- Born: April 11, 1846 Philadelphia, Pennsylvania, U.S.
- Died: March 10, 1913 (aged 66) New York City, New York, U.S.
- Education: University of Pennsylvania United States Military Academy
- Spouse: Susan LeRoy Fish ​ ​(m. 1868; died 1909)​
- Children: 6
- Parent(s): William Evans Rogers Harriette Phoebe Ruggles

= William Evans Rogers =

American businessman and railroad executive

William Evans Rogers (April 11, 1846 – March 10, 1913) was an American businessman and railroad executive who married into the Fish family.

==Early life==
Rogers was born in Philadelphia on April 11, 1846, to William Evans Rogers, a Philadelphia attorney, and Harriette Phoebe (née Ruggles) Rogers. Among his siblings was Cornelia Rogers, who married Captain Samuel Emlen Meigs.

From December 1856 until October 1858, he was educated in Paris, France. In 1861, he entered the University of Pennsylvania with the class of 1865 where he was a member of the Philomathean Society and the University Glee Club.

==Career==
Rogers, a corporal in the University Light Artillery, left Penn at the close his sophomore year to enter the Union Army during the U.S. Civil War. He became a private in the 1st Troop of Cavalry of the City of Philadelphia. He eventually graduated from the United States Military Academy at West Point in 1867. Following his graduation from West Point, he served as a second lieutenant in the Army Corps of Engineers until he resigned from the Army in 1869.

After retiring from the Army, Rogers moved to Detroit, Michigan, where he entered the lumber business and helped organize Presque Isle County. Rogers City, Michigan, the county seat of Presque Isle, is named in his honor.

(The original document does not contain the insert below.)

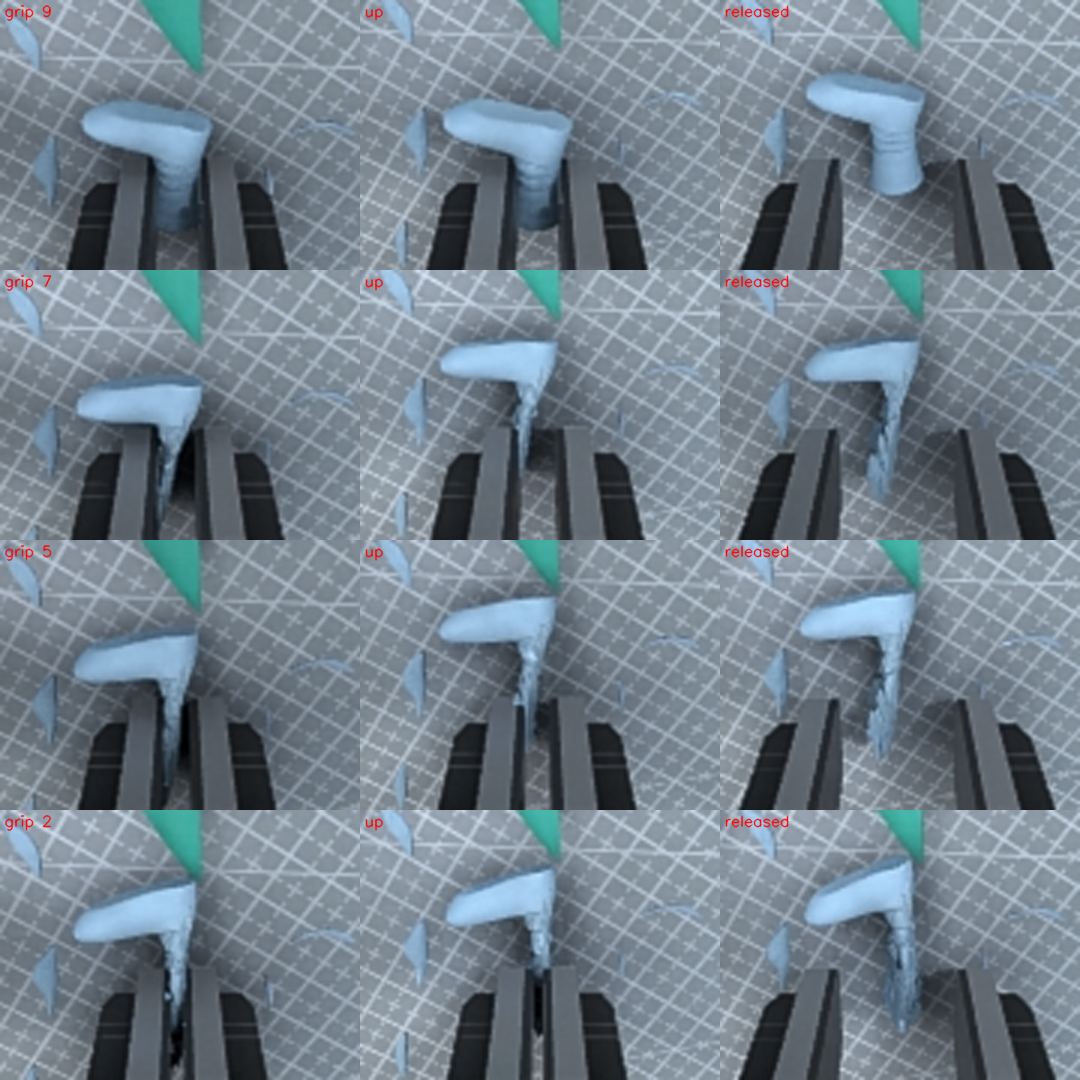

In 1875, he moved to Garrison, New York, located just outside of New York City, where he worked as a cotton exporter. In 1883, he was appointed him to the New York State Board of Railroad Commissioners by then Governor, later U.S. President, Grover Cleveland, serving for nine years total of which five were spent as chairman. In 1892, he was admitted to the bar in New York and practiced law.

Later, William Rogers worked for the Delaware, Lackawanna and Western Railroad Company.

==Personal life==
On February 13, 1868 Rogers was married to Susan LeRoy Fish (1844–1909). Susan was the daughter of Julia (née Kean) Fish and Hamilton Fish, the former Governor of New York and U.S. Secretary of State (under President Ulysses S. Grant). She was also the sister of Nicholas, Hamilton Jr., and Stuyvesant Fish. Together, they were the parents of six children, with one son and three daughters surviving, including:

- Julia Fish Rogers (1868–1938), who married the artist Kenneth Frazier (1867–1949) in 1893.
- Harriette Ruggles Rogers (1870–1963), who married Rev. William Stephen Rainsford, rector of St. George's Church in Stuyvesant Square
- Cornelia Meigs Rogers (b. 1872)
- Hamilton Fish Rogers (1873–1880), who died young.
- William Beverly Rogers (b. 1880), who married Grace Chapin (1885–1960), daughter of former Brooklyn mayor and U.S. Representative Alfred Chapin, in 1908. They divorced in 1920 and she married his cousin, Hamilton Fish III.
- Violet Mabel Rogers (1883–1885), who died young.

In 1892, Roger's wife and several members of their extended families, were included in Ward McAllister's "Four Hundred", purported to be an index of New York's best families, published in The New York Times. Conveniently, 400 was the number of people that could fit into Mrs. Astor's ballroom.

Susan died of pneumonia at their home in New York on Wednesday, January 20, 1909. Rogers died in New York City on Monday, March 10, 1913. They are buried at St. Philip's Church Cemetery in Garrison, New York.

===Descendants===
Through his eldest daughter Julia, he was the grandfather of Julia Veronica Frazier (1895–1988), Susan Alice Frazier (b. 1899), and Harriette Cornelia Frazier (b. 1902).

Through his son William, he was the grandfather of Susan Fish Rogers.